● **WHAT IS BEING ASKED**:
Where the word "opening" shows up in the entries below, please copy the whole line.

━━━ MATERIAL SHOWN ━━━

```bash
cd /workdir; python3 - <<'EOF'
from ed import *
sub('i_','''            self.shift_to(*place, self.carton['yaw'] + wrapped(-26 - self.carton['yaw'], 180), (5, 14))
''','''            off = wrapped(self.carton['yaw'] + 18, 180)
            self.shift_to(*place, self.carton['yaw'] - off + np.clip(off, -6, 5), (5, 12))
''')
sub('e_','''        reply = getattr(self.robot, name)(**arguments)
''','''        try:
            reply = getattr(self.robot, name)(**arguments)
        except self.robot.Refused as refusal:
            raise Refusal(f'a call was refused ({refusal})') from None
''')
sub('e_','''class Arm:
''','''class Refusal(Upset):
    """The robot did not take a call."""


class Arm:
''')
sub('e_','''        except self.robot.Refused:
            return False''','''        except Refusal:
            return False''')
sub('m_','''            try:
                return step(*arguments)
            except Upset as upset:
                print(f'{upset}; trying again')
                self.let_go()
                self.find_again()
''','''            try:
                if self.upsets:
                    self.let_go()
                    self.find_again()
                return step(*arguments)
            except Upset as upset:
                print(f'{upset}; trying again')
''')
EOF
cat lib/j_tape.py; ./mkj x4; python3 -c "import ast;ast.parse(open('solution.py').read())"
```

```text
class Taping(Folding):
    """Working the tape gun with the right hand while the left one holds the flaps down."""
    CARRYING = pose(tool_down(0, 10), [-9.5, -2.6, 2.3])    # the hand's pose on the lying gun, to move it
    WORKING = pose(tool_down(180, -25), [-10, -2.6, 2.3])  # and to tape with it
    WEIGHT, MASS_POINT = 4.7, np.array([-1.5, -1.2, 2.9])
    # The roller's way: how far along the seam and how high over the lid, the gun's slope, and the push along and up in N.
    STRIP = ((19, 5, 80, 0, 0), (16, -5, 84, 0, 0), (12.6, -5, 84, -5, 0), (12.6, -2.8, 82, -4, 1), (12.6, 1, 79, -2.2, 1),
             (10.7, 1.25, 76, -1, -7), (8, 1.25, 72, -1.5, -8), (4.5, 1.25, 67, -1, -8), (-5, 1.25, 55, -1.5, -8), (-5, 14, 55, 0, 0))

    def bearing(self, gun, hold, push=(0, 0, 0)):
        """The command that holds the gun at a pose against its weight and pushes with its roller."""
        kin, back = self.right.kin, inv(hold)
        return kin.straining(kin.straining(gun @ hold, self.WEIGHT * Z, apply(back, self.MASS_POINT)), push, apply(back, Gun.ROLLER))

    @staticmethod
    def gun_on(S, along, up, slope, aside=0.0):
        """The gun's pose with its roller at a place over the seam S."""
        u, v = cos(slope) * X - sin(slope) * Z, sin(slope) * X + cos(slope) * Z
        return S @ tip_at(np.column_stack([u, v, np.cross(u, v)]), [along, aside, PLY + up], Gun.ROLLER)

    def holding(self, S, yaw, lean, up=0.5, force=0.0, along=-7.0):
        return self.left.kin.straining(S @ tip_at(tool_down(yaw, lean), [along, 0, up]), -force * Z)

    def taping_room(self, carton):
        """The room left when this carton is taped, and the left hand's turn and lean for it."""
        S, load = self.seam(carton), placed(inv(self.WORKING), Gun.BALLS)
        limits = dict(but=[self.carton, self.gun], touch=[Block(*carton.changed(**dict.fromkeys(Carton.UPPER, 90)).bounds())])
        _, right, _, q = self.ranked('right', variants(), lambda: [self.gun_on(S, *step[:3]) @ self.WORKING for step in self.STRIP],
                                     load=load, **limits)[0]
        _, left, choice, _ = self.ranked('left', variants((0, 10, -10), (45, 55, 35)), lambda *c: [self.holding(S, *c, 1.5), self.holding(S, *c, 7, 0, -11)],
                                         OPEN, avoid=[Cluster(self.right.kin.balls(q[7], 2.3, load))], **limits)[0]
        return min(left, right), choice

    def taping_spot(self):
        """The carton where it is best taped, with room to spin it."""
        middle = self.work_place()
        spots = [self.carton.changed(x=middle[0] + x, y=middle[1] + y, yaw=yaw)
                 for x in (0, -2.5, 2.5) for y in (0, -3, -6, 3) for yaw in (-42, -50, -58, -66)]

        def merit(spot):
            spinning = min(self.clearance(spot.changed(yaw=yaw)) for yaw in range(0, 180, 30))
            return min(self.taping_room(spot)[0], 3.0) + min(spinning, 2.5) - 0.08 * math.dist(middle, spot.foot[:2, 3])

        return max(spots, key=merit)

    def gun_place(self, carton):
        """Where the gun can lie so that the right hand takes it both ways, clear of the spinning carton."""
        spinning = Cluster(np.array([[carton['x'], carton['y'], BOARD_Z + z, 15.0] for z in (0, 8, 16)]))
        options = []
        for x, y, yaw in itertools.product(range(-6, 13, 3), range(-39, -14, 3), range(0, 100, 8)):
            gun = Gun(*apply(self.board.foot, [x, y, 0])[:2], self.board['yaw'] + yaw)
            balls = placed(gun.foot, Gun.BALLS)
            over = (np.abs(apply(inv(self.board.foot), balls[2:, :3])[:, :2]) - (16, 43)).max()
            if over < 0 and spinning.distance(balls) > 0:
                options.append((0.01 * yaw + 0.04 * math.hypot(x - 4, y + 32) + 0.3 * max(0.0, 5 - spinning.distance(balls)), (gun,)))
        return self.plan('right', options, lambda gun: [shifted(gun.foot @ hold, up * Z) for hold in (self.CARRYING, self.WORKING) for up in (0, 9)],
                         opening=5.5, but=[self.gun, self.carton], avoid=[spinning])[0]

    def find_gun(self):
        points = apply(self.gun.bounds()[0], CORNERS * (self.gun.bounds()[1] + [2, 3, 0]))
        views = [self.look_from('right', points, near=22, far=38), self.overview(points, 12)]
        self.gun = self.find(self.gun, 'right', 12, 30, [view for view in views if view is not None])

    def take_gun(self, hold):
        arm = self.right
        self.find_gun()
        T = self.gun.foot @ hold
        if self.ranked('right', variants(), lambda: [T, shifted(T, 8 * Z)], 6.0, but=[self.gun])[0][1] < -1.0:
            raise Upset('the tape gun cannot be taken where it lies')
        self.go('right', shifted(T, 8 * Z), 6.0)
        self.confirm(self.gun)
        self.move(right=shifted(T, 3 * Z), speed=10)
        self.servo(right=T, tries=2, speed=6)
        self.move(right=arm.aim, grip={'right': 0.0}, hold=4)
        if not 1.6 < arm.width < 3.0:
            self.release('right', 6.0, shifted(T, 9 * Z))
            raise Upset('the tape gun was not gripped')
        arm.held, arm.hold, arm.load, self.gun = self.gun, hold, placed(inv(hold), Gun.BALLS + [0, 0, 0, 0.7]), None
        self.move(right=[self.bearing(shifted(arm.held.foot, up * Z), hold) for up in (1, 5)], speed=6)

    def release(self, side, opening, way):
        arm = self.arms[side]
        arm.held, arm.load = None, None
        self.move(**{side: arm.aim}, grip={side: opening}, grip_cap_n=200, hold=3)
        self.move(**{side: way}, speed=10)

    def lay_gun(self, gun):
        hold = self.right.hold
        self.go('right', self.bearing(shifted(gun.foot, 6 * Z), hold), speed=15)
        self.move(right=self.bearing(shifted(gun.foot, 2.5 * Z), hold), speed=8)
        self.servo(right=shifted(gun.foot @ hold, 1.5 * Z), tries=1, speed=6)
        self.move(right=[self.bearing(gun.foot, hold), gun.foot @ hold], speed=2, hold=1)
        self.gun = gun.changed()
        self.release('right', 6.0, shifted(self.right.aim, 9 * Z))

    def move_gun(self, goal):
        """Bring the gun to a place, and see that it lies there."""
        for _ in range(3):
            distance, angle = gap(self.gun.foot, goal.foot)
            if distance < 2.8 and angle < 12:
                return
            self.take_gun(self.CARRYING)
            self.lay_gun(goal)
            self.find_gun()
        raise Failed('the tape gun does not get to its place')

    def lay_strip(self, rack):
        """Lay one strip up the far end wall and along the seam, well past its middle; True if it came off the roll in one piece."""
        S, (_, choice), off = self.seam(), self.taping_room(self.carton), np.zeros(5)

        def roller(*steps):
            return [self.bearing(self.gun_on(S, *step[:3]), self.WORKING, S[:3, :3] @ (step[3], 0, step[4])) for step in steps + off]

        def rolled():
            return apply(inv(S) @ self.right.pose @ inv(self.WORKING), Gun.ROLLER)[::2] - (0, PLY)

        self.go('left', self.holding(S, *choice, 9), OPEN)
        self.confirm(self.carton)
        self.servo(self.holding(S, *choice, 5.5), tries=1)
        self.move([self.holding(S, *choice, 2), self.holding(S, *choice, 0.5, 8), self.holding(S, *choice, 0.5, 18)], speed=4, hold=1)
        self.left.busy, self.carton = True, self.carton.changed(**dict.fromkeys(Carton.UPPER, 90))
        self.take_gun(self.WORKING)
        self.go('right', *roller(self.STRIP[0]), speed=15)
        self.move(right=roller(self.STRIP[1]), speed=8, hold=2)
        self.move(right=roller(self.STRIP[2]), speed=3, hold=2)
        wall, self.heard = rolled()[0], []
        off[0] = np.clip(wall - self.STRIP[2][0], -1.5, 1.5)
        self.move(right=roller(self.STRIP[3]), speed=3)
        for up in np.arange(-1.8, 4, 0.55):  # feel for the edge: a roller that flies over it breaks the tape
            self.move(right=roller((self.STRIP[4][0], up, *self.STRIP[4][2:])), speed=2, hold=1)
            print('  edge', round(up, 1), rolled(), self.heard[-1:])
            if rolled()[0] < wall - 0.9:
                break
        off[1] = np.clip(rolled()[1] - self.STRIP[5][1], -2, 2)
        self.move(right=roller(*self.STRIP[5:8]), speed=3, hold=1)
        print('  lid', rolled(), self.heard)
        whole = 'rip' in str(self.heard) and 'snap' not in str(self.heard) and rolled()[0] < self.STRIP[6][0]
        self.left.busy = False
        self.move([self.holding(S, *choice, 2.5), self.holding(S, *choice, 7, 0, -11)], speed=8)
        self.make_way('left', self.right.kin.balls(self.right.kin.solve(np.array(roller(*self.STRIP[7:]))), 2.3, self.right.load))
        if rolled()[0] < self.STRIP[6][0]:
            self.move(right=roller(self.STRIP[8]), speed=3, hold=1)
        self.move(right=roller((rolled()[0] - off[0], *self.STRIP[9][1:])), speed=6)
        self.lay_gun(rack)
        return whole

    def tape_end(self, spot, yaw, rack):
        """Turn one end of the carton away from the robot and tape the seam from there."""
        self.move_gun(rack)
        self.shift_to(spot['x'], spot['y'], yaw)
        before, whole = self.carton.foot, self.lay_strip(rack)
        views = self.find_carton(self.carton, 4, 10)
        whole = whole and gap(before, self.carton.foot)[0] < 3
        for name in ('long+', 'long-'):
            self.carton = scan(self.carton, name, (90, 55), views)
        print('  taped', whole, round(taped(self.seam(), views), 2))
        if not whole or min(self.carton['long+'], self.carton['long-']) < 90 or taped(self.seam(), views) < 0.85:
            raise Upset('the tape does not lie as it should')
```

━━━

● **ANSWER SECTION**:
                         opening=5.5, but=[self.gun, self.carton], avoid=[spinning])[0]
    def release(self, side, opening, way):
        self.move(**{side: arm.aim}, grip={side: opening}, grip_cap_n=200, hold=3)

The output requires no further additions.